Foi essa construção de caixa que deu coragem para investir na produção própria. Comprar máquina, reformar galpão antigo, montar uma fábrica e contratar gente não é decisão de impulso.
Sem caixa e sem planejamento, produção própria vira risco desnecessário; com caixa e plano, vira motor de crescimento e diferencial competitivo dentro dos marketplaces, especialmente em categorias com guerra de preço o tempo todo.
Cultura, equipe e rotina para manter a produção própria de pé
Quem visita a operação percebe que não é só sobre máquina e SKU. Há um trabalho forte de cultura, propósito e gestão de pessoas por trás da produção própria. A equipe passa por alinhamentos constantes, leitura em conjunto e reforço de valores.
A ideia é que todo mundo saiba por que a empresa está investindo em fábrica, qual a importância de cada etapa do processo e como isso impacta o salário e a estabilidade de 18 famílias diretas.
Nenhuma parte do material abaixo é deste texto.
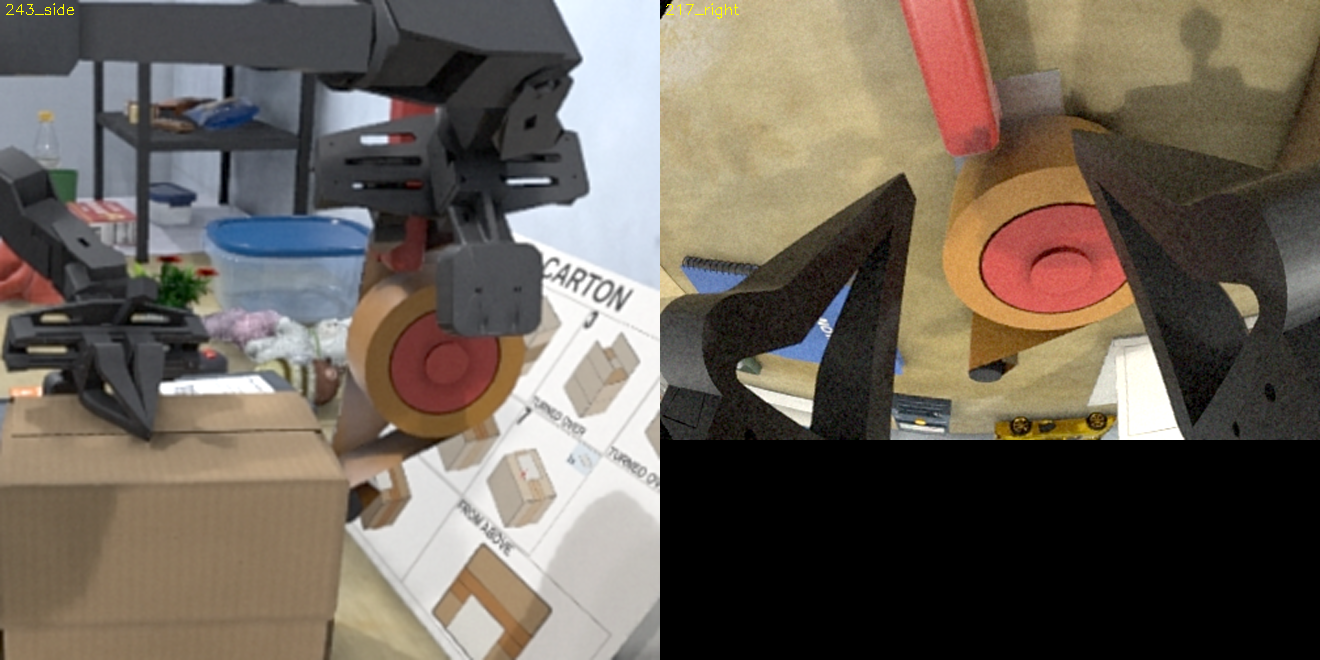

Ao mesmo tempo, a rotina da proprietária concilia empresa e maternidade. Ela chega ao galpão pela manhã, acompanha reuniões, cobra resultado e volta para buscar os filhos na escola.
A produção própria nasce num cenário em que o negócio precisa funcionar mesmo quando a dona não está presente o dia inteiro, o que força a criação de lideranças intermediárias, processos claros e autonomia para o time tomar decisões no dia a dia.
Produção própria como futuro da marca Lanzi nos marketplaces
O plano para os próximos anos é claro: fortalecer a indústria, avançar na importação e fazer com que a produção própria represente uma fatia cada vez maior do faturamento.
Com isso, a empresa quer aumentar margem, controlar melhor a qualidade e criar linhas exclusivas que só o cliente encontra nos canais oficiais da marca. Ser líder em tapetes no Mercado Livre é bom; ser líder com produto fabricado dentro de casa é ainda mais estratégico.
Com galpão de 1000 m², 400 SKUs cadastrados, 18 colaboradores, faturamento mensal já na casa de R$ 1,4 milhão e uma produção própria que promete dobrar a capacidade até o fim do ano, a Lanzi mostra que não é preciso estar em uma grande capital para jogar o jogo grande do e commerce.
O que decide é planejamento, controle de números e coragem para transformar estoque de terceiros em produção própria com marca forte e cliente fiel.
Diante de tudo isso, você acha que já está na hora de transformar o seu negócio em produção própria também ou ainda pretende depender só de fornecedores e torcer para que nada falhe no meio do caminho?